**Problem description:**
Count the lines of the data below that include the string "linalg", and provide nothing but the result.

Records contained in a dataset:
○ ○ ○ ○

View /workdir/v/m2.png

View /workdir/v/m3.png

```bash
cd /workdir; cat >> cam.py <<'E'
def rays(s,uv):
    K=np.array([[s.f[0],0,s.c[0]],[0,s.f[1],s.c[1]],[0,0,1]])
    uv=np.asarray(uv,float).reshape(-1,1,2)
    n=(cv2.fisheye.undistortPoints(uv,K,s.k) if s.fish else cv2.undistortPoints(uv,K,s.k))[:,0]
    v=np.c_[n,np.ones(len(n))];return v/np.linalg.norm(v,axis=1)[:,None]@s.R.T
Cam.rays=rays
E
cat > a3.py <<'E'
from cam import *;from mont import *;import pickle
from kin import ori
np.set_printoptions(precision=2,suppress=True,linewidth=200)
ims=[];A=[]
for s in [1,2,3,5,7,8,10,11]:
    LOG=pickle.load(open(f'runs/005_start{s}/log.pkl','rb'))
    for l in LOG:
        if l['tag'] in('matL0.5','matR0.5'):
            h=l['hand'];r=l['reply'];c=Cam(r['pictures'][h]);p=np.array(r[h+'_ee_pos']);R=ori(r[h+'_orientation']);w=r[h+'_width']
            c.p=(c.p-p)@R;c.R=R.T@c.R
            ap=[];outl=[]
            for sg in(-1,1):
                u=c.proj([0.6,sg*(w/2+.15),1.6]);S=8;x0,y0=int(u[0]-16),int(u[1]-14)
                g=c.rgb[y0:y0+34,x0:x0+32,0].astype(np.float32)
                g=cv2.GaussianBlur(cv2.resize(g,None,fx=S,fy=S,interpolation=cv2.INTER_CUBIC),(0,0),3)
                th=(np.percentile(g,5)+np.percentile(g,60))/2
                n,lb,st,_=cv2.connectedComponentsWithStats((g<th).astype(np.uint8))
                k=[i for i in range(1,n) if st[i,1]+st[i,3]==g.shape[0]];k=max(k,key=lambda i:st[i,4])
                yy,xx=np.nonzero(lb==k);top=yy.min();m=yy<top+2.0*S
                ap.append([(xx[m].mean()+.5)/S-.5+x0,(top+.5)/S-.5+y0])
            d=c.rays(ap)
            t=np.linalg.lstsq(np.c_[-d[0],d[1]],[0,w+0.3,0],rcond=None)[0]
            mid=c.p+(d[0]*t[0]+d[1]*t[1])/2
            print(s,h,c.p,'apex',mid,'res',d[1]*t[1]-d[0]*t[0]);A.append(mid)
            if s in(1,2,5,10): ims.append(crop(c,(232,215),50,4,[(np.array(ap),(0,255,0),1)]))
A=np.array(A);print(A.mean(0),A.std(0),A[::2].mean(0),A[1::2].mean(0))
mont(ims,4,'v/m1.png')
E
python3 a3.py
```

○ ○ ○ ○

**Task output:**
2